- Komisja nadzwyczajna może zostać powołana już w lipcu - mówi „Rz" Waldy Dzikowski z PO. - Jesteśmy już po wstępnych rozmowach z PKW i organizacjami pozarządowymi i wiemy, że jest sporo uwag do przepisów wyborczych.
Komisja zajęłaby się m.in. projektem zmian w wyborach do powiatów i miast na prawach powiatów, nad którym pracuje Kancelaria Prezydenta. Jak pisaliśmy w „Rz", prezydent chciałby, aby te wybory odbywały się w okręgach jednomandatowych.
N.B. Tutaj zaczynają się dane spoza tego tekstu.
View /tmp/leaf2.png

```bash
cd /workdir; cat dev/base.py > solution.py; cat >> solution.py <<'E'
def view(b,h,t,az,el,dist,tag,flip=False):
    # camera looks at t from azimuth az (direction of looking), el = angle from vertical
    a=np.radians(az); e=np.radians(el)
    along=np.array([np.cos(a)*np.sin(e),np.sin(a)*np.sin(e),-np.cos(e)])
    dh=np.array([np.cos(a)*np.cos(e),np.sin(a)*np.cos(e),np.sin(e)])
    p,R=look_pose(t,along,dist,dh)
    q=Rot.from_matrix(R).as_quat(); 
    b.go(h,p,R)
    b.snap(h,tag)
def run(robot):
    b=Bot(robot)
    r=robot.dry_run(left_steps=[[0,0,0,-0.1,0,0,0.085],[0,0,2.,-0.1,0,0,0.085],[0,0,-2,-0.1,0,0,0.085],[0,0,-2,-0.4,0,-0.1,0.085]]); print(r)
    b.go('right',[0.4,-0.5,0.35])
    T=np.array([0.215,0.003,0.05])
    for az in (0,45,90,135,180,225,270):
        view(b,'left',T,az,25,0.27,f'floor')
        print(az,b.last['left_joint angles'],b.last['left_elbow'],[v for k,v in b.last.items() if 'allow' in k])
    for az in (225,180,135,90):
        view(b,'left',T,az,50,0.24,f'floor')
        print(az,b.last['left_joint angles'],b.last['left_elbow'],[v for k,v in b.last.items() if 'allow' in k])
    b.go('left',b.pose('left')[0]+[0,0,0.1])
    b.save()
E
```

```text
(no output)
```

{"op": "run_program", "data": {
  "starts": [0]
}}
Pojawił się też pomysł, by komisja zajęła się także ordynacją do Parlamentu Europejskiego. - Toczy się u nas w klubie dyskusja na ten temat - przyznaje Dzikowski. - Ludzi denerwują przechodzące mandaty, które są zależne od frekwencji.
O co chodzi? Według obecnych zasad europosłowie są wybierani z 13 list regionalnych, a liczba mandatów przypadająca na dany region zależy od frekwencji. Jeżeli jest niska, mandat przechodzi do regionu, gdzie wyborcy liczniej głosowali. Tymczasem wielu polityków wolałoby, żeby kandydaci do PE byli wybierani z jednej listy. Wtedy problem przechodzących mandatów zniknąłby.
- Ale być może jeszcze mniej osób niż obecnie chodziłoby na te wybory - przestrzega Krzysztof Janik (SLD), współautor obecnej ordynacji. - Po to zdecydowaliśmy się na 13 list, by ludzie z różnych części Polski mieli szansę zagłosować na swoich przedstawicieli, a nie faworytów liderów partyjnych. Gdy odejdziemy od tego, frekwencja może spaść do 10 procent.